Wontfix. Dictionaries bring up all kinds of problems since they're not ordered. it's easy enough to do:
for val, name in zip(m._get_params(), m._get_param_names()): foobar
A flag on covariance functions that indicates when they are not associated with an underlying function (like white noise or a coregionalization matrix).
TODO, agree this would be helpful.
Diagonal noise covariance function
TODO this is now straightforward using the likelihood framework, or as a kern. NF also requires a similar kind of kern function (a fixed form kernel)
Long term: automatic Lagrange multiplier calculation for optimizers: constrain two parameters in an unusual way and the model automatically does the Lagrangian. Also augment the parameters with new ones, so define data variance to be white noise plus RBF variance and optimize over that and signal to noise ratio ... for example constrain the sum of variances to equal the known variance of the data.

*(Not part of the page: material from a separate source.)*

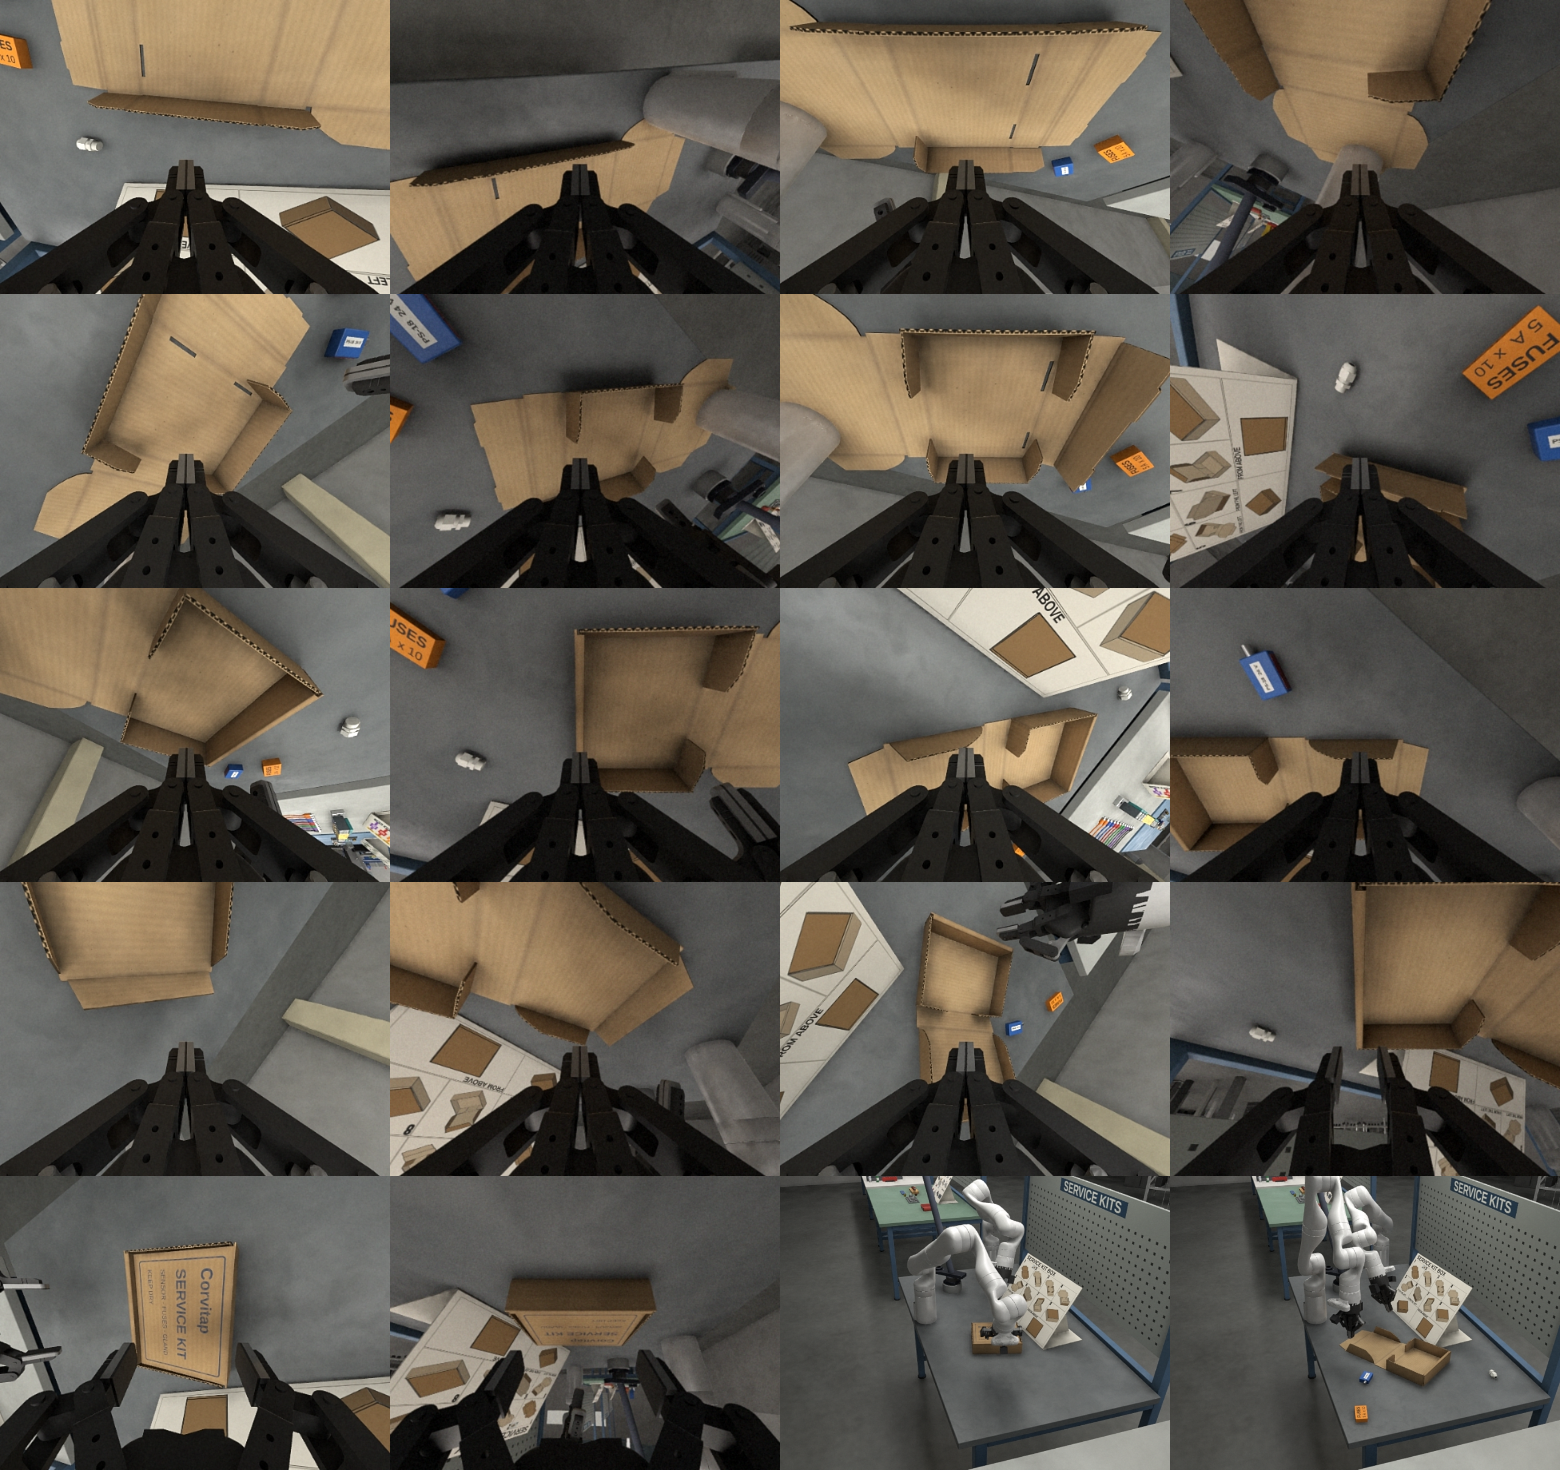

Randomize doesn't seem to cover a wide enough range for restarts ... try it for a model where inputs are widely spaced apart and length scale is too short. Sampling from N(0,1) is too conservative. Dangerous for people who naively use restarts. Since we have the model we could maybe come up with some sensible heuristics for setting these things. Maybe we should also consider having '.initialize()'. If we can't do this well we should disable the restart method.
Excellent proposal, but lots of work: suggest leaving for the next release?